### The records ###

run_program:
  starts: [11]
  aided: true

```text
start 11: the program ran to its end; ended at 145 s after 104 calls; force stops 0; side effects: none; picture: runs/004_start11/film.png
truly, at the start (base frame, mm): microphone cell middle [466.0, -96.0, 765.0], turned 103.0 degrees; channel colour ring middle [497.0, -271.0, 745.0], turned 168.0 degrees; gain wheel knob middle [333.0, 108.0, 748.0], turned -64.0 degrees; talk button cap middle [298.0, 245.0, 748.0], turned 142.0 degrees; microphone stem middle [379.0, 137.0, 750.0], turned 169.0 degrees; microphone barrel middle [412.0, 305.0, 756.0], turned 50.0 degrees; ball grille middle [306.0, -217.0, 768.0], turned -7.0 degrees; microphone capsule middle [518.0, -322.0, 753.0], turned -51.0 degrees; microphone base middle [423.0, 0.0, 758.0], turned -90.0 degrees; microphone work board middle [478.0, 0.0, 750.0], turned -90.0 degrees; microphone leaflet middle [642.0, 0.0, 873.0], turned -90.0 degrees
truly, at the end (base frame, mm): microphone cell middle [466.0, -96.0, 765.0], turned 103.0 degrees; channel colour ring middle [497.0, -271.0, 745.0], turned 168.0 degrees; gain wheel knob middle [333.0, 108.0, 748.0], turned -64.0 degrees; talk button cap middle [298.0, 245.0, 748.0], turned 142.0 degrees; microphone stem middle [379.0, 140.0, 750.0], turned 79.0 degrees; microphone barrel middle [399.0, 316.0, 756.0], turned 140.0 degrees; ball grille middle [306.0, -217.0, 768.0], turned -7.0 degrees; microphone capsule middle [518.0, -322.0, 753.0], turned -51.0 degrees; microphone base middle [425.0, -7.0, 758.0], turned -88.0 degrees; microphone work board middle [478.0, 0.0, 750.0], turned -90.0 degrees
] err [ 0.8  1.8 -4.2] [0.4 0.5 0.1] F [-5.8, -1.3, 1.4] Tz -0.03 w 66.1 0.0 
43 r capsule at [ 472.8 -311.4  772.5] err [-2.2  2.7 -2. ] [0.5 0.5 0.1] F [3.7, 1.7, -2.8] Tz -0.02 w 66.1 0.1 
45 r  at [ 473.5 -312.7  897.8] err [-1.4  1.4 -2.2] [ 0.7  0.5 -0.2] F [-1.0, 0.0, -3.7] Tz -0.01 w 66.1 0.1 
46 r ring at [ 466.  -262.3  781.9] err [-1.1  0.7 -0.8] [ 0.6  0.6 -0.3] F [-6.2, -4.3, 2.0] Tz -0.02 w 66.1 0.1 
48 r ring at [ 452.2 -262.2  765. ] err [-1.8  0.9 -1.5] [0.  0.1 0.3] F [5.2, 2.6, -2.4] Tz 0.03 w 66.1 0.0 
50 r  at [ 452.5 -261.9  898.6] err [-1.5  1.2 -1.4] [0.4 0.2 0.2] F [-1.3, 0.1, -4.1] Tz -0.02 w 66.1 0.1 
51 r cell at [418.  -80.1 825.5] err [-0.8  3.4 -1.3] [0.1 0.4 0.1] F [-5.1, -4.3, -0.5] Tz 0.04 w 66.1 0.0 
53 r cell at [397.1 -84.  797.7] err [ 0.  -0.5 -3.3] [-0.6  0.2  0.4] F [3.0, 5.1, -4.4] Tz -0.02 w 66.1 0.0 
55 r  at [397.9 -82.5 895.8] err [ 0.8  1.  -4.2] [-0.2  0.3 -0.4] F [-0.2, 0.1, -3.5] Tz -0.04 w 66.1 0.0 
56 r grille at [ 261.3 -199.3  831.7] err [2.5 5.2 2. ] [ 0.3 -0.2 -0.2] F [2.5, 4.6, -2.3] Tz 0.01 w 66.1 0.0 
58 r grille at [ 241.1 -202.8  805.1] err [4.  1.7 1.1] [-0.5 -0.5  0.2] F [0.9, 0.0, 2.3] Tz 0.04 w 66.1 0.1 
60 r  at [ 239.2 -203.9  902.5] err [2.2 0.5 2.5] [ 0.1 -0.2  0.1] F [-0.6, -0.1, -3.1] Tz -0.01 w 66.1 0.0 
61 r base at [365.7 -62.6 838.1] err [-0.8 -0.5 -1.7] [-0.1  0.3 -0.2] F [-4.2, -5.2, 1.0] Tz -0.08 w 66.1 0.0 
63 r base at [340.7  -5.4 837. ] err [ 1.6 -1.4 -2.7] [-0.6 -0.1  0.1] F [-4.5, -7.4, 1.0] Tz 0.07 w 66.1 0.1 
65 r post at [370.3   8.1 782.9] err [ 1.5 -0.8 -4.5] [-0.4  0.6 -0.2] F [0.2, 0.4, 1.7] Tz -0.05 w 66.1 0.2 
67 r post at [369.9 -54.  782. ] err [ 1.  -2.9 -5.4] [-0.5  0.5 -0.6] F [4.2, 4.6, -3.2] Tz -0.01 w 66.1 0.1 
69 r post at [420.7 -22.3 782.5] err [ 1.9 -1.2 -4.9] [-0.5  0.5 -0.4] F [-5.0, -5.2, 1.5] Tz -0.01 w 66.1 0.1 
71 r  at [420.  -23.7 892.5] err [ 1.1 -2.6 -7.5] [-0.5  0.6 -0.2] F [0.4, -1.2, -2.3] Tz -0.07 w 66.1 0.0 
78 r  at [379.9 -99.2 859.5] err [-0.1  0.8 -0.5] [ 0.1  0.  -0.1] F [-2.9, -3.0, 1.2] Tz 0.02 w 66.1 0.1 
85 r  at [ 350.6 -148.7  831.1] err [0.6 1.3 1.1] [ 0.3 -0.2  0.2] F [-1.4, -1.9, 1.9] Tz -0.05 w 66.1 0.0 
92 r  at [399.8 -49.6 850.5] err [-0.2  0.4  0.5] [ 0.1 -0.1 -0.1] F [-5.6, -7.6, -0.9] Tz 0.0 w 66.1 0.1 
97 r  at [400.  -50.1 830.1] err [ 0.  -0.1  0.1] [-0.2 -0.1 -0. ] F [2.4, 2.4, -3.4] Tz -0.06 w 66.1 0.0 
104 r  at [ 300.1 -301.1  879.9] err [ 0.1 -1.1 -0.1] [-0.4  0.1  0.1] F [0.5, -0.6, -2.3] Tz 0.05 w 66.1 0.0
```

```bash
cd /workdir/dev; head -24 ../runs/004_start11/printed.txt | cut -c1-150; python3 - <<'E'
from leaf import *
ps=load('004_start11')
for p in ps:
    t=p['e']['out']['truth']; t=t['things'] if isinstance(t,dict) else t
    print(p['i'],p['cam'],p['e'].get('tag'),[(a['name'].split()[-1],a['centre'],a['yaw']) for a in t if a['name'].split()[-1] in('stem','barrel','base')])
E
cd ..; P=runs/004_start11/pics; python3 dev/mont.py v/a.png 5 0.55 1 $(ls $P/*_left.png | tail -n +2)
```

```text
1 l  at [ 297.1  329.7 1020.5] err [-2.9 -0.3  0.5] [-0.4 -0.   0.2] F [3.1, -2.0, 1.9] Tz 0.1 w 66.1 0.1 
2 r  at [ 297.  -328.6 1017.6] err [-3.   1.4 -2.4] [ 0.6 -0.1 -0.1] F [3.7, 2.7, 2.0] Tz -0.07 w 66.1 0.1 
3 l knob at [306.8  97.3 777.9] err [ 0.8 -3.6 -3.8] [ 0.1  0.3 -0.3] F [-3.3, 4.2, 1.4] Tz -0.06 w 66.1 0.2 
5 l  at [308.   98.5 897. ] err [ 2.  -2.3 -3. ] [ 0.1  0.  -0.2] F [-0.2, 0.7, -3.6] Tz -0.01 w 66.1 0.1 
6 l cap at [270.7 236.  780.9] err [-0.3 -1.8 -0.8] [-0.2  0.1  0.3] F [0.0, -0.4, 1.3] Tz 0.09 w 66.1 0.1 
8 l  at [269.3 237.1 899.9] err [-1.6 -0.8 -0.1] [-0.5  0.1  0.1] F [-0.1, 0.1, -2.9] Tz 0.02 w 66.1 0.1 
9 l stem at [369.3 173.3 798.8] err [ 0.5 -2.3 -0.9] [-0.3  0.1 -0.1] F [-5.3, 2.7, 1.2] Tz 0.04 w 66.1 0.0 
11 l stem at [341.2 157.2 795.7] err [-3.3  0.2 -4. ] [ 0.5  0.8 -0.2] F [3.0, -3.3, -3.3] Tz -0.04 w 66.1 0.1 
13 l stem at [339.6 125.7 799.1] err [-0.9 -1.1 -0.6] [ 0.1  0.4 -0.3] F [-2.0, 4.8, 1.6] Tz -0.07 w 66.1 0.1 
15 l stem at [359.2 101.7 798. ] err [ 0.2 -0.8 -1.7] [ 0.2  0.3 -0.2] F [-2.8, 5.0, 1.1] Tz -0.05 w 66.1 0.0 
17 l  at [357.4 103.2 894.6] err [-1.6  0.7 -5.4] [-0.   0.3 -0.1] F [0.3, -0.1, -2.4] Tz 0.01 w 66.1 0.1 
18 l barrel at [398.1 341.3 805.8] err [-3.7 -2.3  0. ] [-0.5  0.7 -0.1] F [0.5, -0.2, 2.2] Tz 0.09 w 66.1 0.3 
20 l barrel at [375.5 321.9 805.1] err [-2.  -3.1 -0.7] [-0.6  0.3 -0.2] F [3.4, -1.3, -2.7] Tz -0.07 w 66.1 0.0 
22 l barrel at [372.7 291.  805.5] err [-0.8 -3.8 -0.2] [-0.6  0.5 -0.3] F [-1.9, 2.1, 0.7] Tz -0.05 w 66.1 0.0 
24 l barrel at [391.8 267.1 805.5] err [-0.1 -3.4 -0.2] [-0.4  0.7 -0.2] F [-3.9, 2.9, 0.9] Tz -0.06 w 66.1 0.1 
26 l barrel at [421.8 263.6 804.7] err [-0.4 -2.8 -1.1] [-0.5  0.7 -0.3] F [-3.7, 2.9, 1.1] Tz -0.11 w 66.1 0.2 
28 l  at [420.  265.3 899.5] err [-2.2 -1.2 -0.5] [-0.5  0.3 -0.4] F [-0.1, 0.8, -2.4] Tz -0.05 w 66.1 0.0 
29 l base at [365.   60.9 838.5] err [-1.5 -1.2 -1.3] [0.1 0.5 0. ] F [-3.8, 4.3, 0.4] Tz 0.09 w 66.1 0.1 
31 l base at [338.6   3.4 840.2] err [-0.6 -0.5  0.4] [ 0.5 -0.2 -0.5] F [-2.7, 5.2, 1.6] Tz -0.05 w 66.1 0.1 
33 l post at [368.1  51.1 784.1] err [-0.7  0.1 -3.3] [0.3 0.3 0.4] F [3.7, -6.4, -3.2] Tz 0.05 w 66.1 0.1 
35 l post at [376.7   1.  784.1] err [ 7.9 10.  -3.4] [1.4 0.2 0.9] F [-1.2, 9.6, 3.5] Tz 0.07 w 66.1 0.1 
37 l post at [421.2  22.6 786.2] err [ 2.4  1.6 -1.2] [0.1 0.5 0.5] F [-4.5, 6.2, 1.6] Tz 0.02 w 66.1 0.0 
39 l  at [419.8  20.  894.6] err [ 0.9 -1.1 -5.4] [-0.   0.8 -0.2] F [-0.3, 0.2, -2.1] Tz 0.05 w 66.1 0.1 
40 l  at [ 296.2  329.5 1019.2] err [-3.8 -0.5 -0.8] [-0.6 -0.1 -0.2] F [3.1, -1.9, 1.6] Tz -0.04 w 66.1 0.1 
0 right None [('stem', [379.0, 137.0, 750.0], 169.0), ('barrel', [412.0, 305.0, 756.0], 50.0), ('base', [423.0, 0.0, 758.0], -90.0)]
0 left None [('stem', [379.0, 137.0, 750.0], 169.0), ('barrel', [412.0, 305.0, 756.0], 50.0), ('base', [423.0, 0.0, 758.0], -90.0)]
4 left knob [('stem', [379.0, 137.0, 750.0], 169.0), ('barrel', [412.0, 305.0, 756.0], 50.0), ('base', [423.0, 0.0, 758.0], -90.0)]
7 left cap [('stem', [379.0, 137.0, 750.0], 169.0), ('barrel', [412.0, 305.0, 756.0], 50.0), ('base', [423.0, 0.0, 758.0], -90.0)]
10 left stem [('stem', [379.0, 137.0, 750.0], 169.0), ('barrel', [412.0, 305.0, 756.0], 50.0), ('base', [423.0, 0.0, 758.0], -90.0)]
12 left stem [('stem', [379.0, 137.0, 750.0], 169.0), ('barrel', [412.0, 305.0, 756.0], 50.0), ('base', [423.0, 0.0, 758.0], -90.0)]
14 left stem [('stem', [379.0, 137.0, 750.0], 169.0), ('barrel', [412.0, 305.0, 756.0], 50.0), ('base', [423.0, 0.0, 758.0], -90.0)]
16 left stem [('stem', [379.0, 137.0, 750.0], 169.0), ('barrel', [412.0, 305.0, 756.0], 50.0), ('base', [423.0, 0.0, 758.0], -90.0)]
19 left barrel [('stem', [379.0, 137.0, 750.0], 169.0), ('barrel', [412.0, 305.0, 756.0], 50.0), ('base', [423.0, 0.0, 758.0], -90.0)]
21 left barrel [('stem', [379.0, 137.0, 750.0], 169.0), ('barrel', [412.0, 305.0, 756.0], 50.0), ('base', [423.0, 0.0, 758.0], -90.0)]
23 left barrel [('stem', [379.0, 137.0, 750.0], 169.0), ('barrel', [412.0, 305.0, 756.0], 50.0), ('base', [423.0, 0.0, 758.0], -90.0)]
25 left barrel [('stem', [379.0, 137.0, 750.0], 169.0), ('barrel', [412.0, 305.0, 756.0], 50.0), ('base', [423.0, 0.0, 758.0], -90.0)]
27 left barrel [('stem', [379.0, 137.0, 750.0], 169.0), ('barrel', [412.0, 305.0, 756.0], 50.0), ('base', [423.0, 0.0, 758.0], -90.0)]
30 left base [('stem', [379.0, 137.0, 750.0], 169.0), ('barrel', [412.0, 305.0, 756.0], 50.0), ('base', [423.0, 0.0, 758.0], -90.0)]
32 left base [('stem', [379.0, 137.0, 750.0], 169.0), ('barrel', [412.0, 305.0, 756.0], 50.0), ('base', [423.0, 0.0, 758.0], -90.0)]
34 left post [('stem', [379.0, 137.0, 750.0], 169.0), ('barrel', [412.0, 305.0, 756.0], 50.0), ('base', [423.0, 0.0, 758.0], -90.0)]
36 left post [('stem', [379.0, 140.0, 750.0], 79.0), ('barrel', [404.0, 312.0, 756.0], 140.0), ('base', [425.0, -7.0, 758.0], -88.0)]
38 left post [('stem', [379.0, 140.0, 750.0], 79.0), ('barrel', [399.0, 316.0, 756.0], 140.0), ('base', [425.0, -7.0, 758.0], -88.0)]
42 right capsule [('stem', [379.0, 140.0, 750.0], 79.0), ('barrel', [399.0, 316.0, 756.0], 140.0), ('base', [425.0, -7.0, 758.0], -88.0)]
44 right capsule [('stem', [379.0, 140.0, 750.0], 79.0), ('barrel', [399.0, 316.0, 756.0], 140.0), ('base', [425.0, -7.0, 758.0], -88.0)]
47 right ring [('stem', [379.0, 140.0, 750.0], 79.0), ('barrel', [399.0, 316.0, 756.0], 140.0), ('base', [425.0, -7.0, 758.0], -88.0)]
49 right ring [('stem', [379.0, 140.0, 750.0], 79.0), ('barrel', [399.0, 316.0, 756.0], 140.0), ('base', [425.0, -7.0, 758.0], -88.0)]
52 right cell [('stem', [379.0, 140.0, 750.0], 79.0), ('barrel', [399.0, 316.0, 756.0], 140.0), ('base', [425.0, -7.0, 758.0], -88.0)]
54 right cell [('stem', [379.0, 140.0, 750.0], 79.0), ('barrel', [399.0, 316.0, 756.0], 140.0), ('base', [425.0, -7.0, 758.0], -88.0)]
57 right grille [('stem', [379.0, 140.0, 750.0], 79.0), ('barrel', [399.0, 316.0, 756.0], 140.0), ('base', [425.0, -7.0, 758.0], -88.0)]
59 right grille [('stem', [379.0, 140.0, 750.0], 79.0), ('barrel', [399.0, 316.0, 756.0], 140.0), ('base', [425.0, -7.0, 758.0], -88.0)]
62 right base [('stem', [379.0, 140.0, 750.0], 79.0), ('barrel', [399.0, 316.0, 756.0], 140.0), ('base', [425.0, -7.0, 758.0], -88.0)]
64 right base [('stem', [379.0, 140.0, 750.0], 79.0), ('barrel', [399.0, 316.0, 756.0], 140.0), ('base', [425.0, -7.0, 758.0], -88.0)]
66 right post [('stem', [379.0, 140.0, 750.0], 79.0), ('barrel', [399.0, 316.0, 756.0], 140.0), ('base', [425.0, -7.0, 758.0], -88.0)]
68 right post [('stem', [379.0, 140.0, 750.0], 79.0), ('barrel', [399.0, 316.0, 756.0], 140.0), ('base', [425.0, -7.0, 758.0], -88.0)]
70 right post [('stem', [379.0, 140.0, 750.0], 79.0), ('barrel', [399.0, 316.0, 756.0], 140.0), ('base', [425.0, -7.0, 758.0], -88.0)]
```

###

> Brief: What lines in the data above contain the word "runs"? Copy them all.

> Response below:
start 11: the program ran to its end; ended at 145 s after 104 calls; force stops 0; side effects: none; picture: runs/004_start11/film.png
cd /workdir/dev; head -24 ../runs/004_start11/printed.txt | cut -c1-150; python3 - <<'E'
cd ..; P=runs/004_start11/pics; python3 dev/mont.py v/a.png 5 0.55 1 $(ls $P/*_left.png | tail -n +2)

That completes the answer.